A Daughter's Deadly Deception by Jeremy Grimaldi
A Daughter's Deadly Deception by Jeremy Grimaldi

The product of a Vietnamese immigrant family, Jennifer Pan was pushed to excel at everything she put her hand to. After school she was expected to participate in extracurricular activities that would allow her to expand her skill set. She was gifted at piano and enjoyed ice skating. After not winning any recognition for her achievements at her eighth grade graduation, Jennifer was crushed. Failing to see the point in trying as hard as she had before, she let her grades slip in ninth grade. Rather than facing her parents with the truth, she began forging her report cards.

What started as forged report cards eventually turned into a forged college career. Dedicated to keeping up the lie that she was attending school, she went to the library every school day to research and write down notes in case her father asked to look at them. During these college years, she convinced her parents to let her live with a friend closer to campus so that she did not have to commute. Instead of staying with her friend, though, she used these nights off to work at a pizza parlor and stay with her boyfriend, Daniel. She used this freedom to build up her relationship with him. Then she spent the weekends with her parents, pretending she had been at school all week. Eventually, her father discovered her falsehoods and forced her to break off her relationship with Daniel and move home until she finished her education.

Jennifer Pan took lying to an extreme.

At an age when some students might be thinking about forging a signature, she was forging entire report cards. The effort she put into keeping up the lie that she was getting her education may have been more work than it would have been for her to go back to school. However, she instead chose to continue to lie and cover up her earlier failures. Her behavior during interrogation suggests that she may have even believed some of her own lies.

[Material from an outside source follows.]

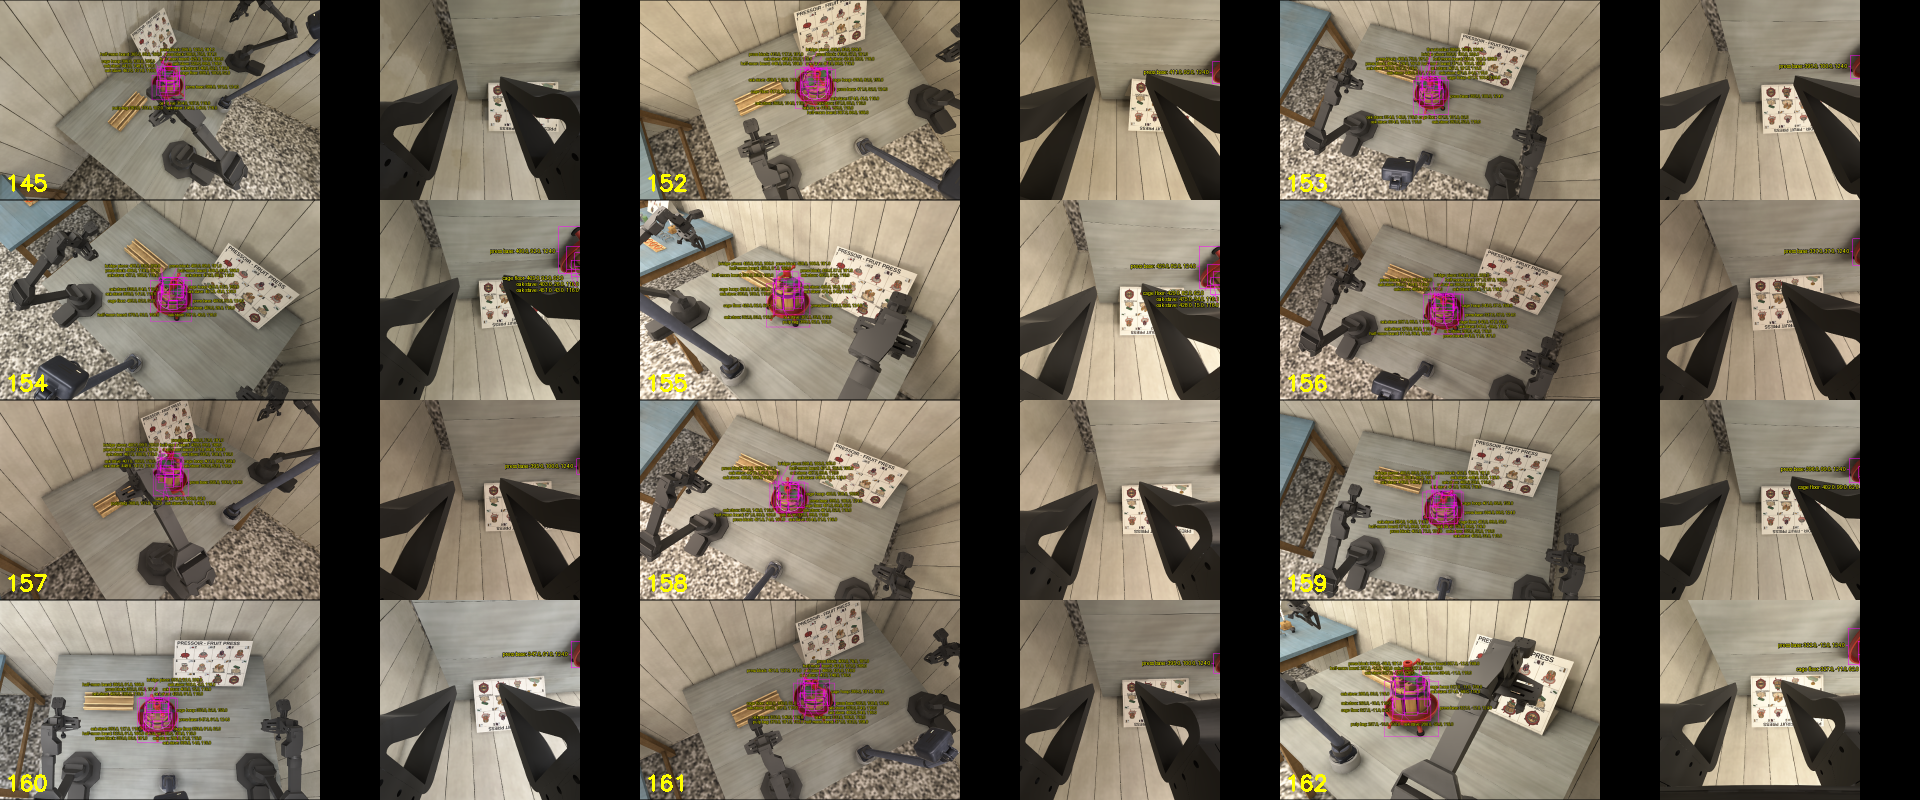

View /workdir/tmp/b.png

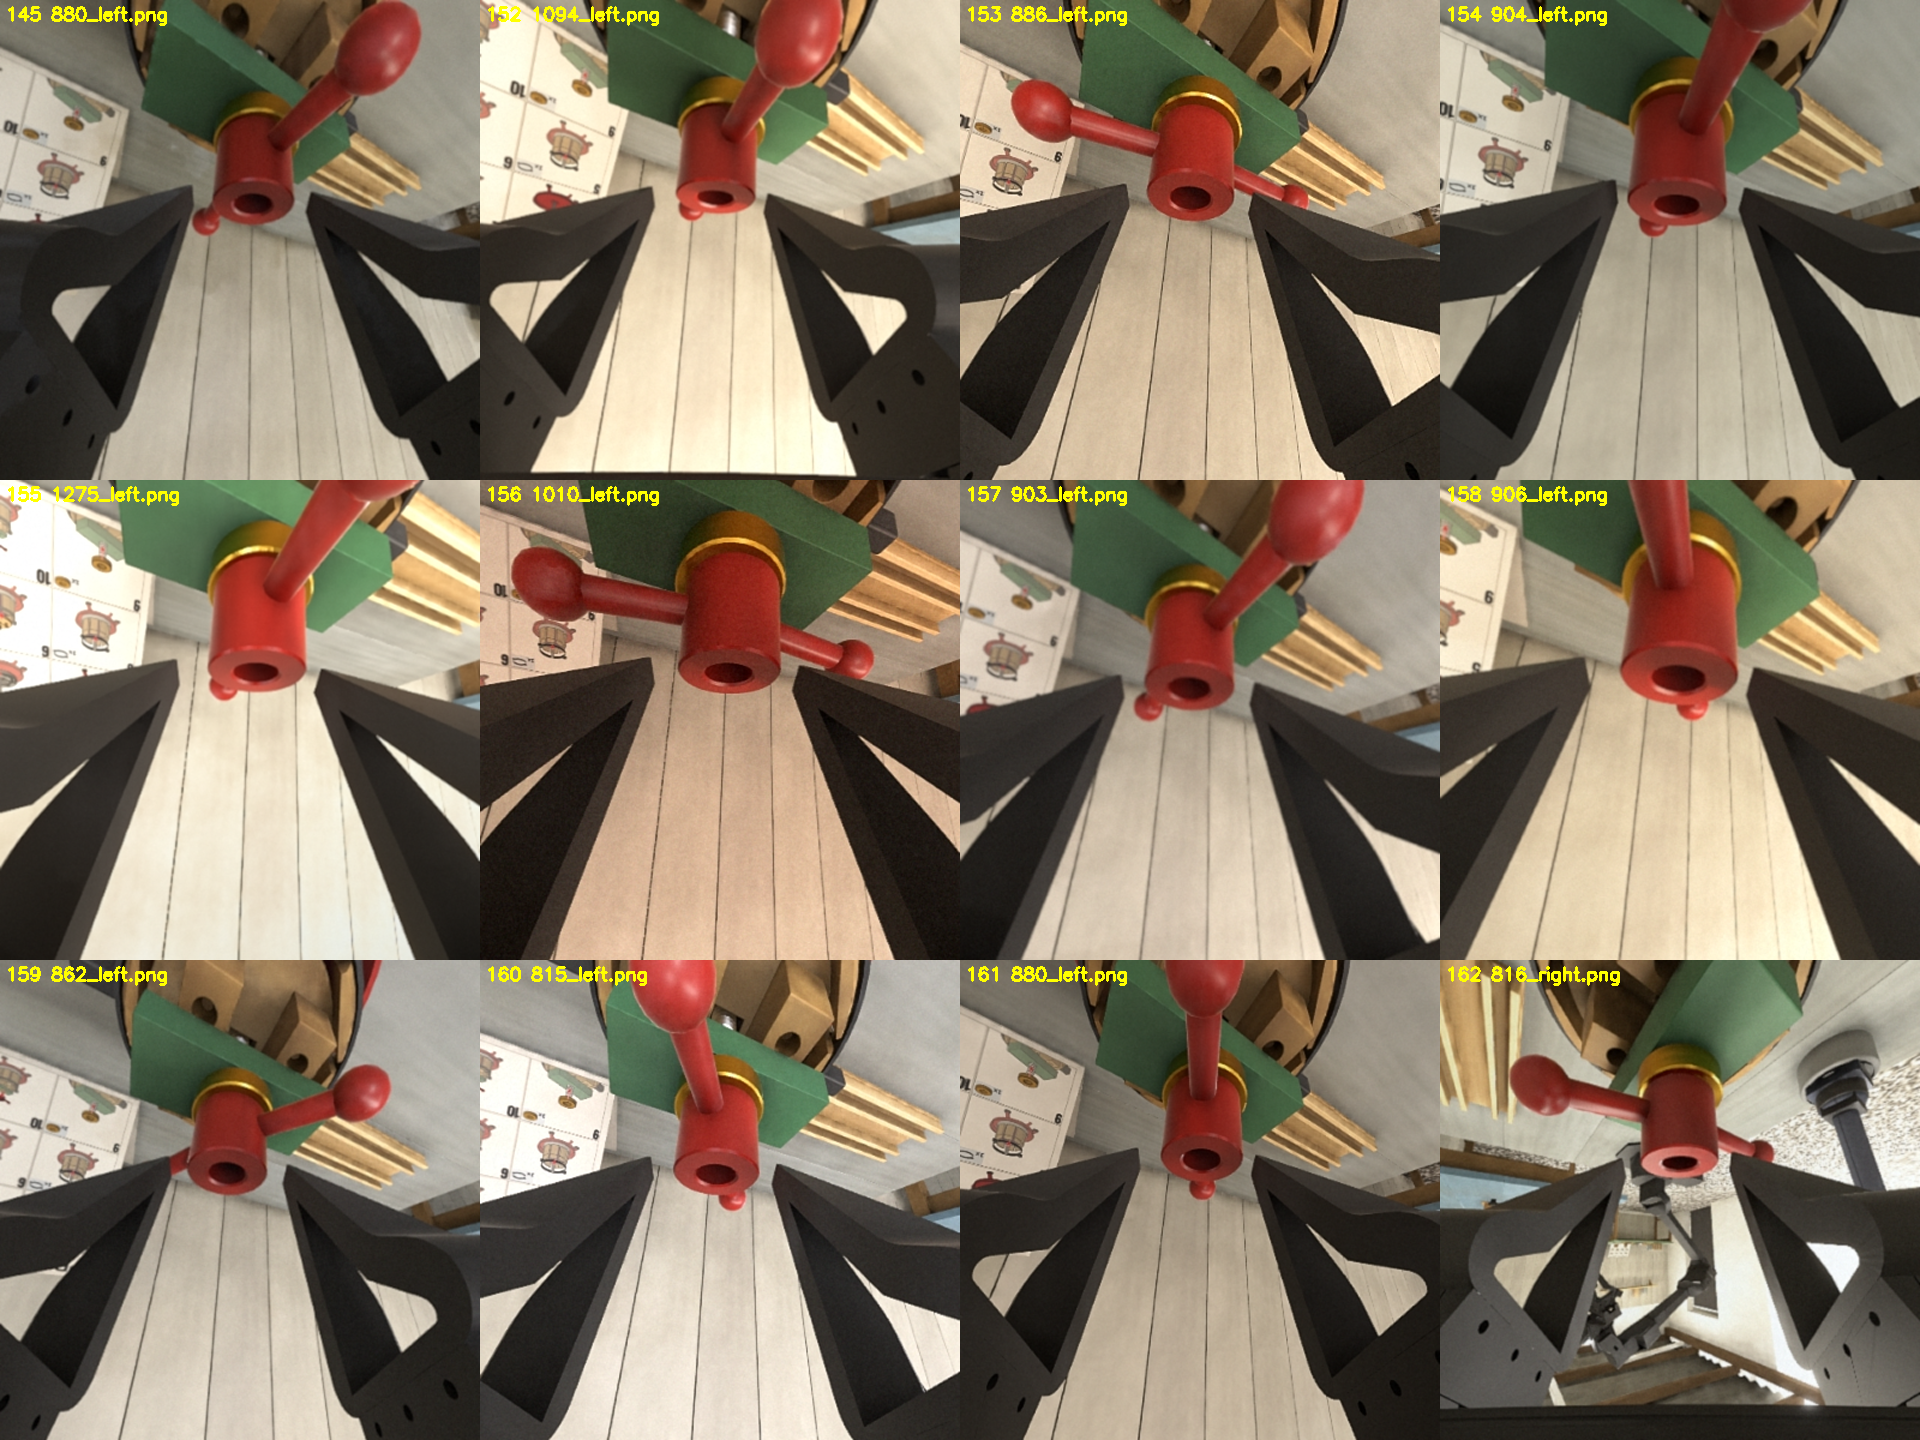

Jennifer’s desire to be with Daniel likely contributed to the murder of her parents.

When Jennifer’s father had her break off the relationship with Daniel, Daniel moved on. Heartbroken by his betrayal, it is suspected that she began sending anonymous texts to his phone. These texts threatened Jennifer’s safety, effectively manipulating Daniel into spending more time talking to Jennifer. However, even these texts did not garner the attention she desired from him.

Jennifer and Daniel had an extended phone conversation before any of the planning of the murder began. After that, Jennifer began texting him constantly. Eventually he agreed to help her plan the murder of her parents, something that would inevitably tie them together. In the weeks between that phone call and the murder, all of the texts between Jennifer, Daniel, and the other conspirators show plenty of evidence of their planning. Some of Jennifer’s final texts in the days leading up to the murder of her parents hint at the fact that she is greatly concerned over whether Daniel will choose her or his new girlfriend when her parents are out of the picture.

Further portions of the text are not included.